Situated between Gerizim and Ebal mountains, the picturesque city of Nablus is considered both the economic and cultural capital of the West Bank. The Old City contains an Orthodox Church and Samaritan synagogue in addition to 11 mosques and 17 Islamic monuments. Within the Orthodox Church lies Jacob’s Well, a place of significance for Jews, Christians, Muslims and Samaritans alike, where it is said that Jesus was offered a drink from a Samaritan woman, as recorded in John 4:5 of the New Testament. Nablus is also believed to be the birthplace of soap, and the same formula that has existed for centuries is still used in the city today. A visit to the Albader Soap Factory will give you a firsthand look at this ancient process, which uses local virgin olive oil and goats milk.

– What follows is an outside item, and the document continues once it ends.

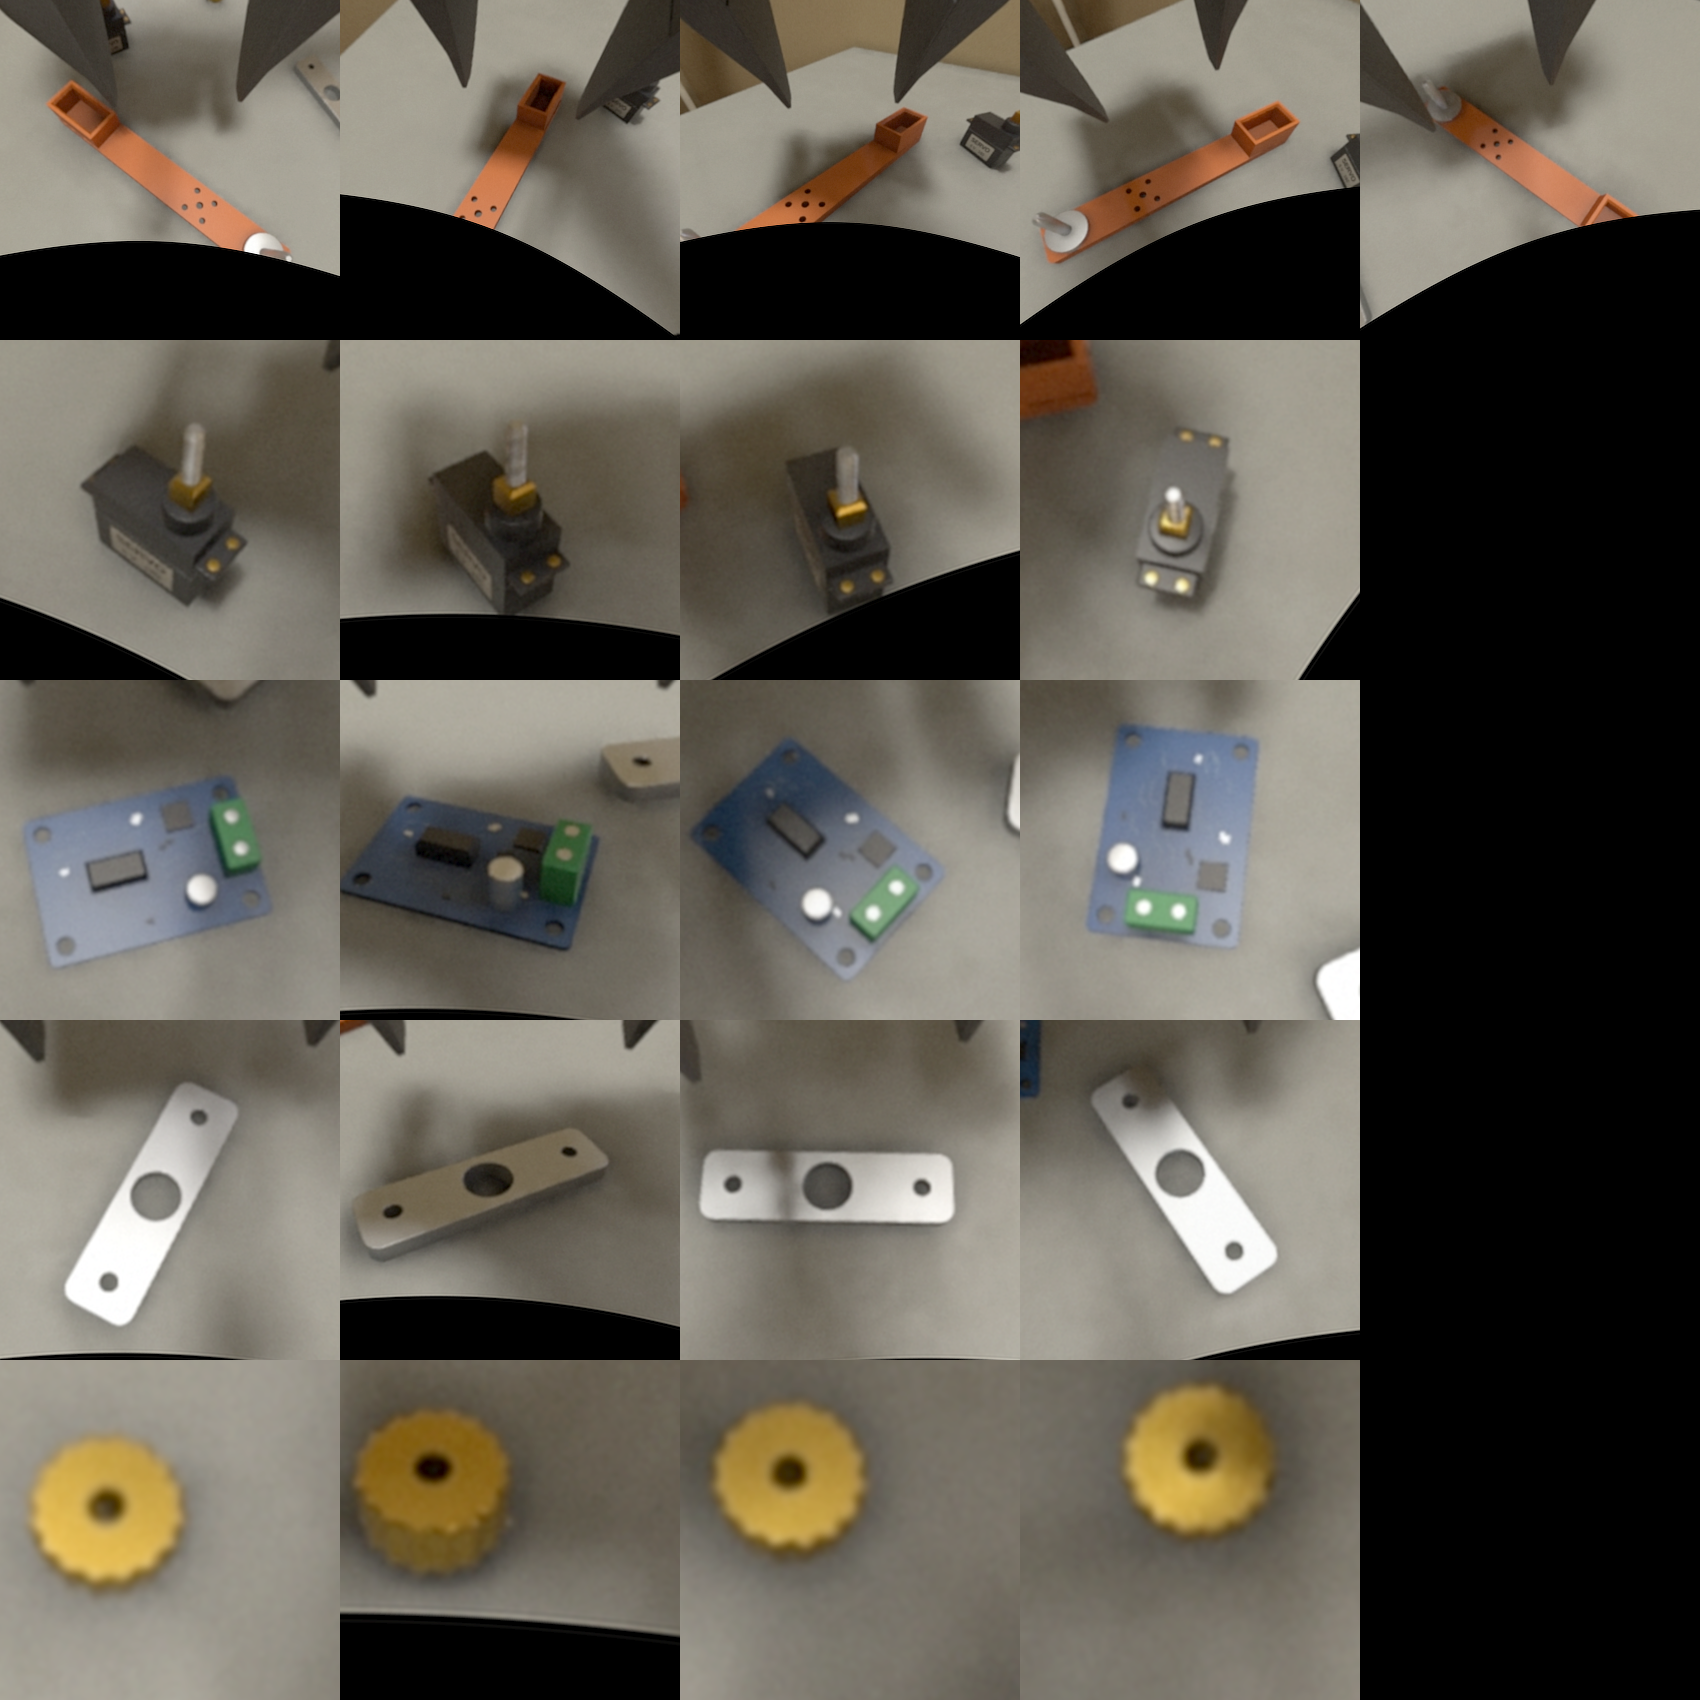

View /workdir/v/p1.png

2017 Tel Aviv Pride Parade. Photo by U.S. Embassy Tel Aviv

Tel Aviv Pride Parade

You may be surprised to learn that Tel Aviv is host to an annual Pride Parade that is considered one of the largest in the world. Even as a Vancouverite, the weeklong pride festivities, which include a Pride Expo, LGBT Film Festival, LGBT Theatre Festival and Pride Parade, will undoubtedly leave an impression. The 2017 celebration gathered over 200,000 attendees, and was the first Pride event in the world to focus on the theme of “Bisexual Visibility.” It is no wonder Tel Aviv is widely considered one of the most liberal and most gay-friendly cities in the world.

A Na Nach in Jerusalem. Photo by Dan Soley

The Na Nachs

Na Nachs are a sect of Orthodox Jewish Israelis who follow the teachings of Rabbi Nachman, an 18th century Ukranian Rabbi who believed that the best way to worship God was by being happy and spreading joy. It is not uncommon to see his followers blasting techno music and dancing furiously from rooftops and through the streets of Israel in a unified effort to lift the spirits of those around them. And really, what better way is there to liven spirits than exposing people to some jovial public dancing?

Church of the Nativity in Bethlehem


This small town in the West Bank was the birthplace of both Jesus and King David, making it an important site for both Christians and Jews. It is also home to the Middle East’s largest Arab Christian community. The most popular destination in the city is, by far, the Church of the Nativity, one of the oldest churches in the world, the place where Mary gave birth to Jesus, and the inspiration for the nativity scene so commonly seen around Christmas time.

A bottle of Tubi 60. Photo by Jesse Pottinger

Tubi 60

This mysterious liquor is a fairly new addition to the hardbar selection in Israel, but since its creation in 2012 in the northern city of Haifa, it has exploded in popularity throughout the country. Tubi 60 contains 40 per cent alcohol, and is sold exclusively in Israel. The bottle ambiguously describes its murky contents as a combination of alcohol, lemon juice and spices, and its flavor – an unusual fusion of citrus and ginger – is unparalleled among other spirits. Tubi’s popularity, in part, lies in the fact that in addition to the intoxicating effect of the alcohol, it is said to act as a euphoria-inducing stimulant, helping to keep the party going well into the morning hours. This unusual side effect has prompted unsubstantiated claims that it may contain khat, a plant native to the region that causes amphetamine-like stimulation.